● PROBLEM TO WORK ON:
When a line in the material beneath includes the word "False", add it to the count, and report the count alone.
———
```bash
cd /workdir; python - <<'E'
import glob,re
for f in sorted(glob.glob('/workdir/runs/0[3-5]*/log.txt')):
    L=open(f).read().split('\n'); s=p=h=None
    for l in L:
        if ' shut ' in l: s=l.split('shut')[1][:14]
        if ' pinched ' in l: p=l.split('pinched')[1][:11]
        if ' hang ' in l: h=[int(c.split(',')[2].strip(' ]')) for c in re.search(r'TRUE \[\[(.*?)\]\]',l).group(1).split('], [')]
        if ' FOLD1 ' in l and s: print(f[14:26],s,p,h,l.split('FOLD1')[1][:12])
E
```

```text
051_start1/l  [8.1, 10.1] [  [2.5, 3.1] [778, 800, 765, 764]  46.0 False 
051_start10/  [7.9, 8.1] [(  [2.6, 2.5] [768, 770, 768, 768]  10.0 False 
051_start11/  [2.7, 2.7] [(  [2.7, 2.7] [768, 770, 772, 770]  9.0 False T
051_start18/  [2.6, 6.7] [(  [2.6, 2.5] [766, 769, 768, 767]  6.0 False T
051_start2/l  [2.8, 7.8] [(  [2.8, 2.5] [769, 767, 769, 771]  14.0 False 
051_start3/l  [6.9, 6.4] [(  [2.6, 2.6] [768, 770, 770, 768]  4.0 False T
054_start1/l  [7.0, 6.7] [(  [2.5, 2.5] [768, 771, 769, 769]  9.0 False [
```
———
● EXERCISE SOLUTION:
7